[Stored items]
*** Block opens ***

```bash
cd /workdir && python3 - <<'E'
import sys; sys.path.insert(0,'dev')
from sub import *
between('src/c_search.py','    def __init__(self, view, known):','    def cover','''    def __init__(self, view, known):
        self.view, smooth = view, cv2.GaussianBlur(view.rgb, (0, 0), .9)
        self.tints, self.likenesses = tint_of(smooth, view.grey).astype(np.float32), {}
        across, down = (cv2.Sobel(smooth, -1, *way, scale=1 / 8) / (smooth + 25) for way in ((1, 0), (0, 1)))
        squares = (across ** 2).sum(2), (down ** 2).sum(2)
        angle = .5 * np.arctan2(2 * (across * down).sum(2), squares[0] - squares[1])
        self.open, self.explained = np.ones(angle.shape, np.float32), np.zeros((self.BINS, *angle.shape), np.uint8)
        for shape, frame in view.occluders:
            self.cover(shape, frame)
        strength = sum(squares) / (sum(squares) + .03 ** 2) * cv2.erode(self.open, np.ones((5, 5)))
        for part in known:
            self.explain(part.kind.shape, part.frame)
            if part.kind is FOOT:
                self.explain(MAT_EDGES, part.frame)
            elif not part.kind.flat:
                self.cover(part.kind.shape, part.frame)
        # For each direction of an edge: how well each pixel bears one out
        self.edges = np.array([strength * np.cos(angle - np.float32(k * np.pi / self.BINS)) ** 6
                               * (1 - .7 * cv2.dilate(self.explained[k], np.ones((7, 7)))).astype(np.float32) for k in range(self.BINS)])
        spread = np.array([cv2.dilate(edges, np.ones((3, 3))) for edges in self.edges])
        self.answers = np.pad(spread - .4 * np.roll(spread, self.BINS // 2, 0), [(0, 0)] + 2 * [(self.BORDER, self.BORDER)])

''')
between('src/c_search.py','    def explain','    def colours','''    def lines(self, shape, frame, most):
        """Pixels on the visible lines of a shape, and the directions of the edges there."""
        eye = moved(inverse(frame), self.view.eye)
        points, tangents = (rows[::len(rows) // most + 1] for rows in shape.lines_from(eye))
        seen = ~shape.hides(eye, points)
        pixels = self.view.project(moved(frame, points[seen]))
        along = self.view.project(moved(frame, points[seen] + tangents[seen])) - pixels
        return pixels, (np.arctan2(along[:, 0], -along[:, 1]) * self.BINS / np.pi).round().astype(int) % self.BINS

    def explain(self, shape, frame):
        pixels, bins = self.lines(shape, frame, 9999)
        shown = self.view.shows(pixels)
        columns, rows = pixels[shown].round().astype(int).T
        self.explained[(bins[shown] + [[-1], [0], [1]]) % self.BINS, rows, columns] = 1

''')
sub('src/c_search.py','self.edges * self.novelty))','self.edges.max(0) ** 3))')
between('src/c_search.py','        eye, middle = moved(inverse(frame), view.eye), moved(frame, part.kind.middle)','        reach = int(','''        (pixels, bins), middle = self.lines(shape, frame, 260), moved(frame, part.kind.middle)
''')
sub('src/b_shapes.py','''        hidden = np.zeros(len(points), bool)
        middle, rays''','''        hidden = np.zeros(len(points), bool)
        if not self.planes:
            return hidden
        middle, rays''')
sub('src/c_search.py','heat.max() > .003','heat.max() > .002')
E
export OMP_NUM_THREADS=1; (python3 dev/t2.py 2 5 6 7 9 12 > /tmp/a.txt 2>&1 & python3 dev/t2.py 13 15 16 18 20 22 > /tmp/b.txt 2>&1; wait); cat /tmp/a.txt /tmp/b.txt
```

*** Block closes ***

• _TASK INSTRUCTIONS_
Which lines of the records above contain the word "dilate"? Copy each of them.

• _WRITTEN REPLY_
                               * (1 - .7 * cv2.dilate(self.explained[k], np.ones((7, 7)))).astype(np.float32) for k in range(self.BINS)])
        spread = np.array([cv2.dilate(edges, np.ones((3, 3))) for edges in self.edges])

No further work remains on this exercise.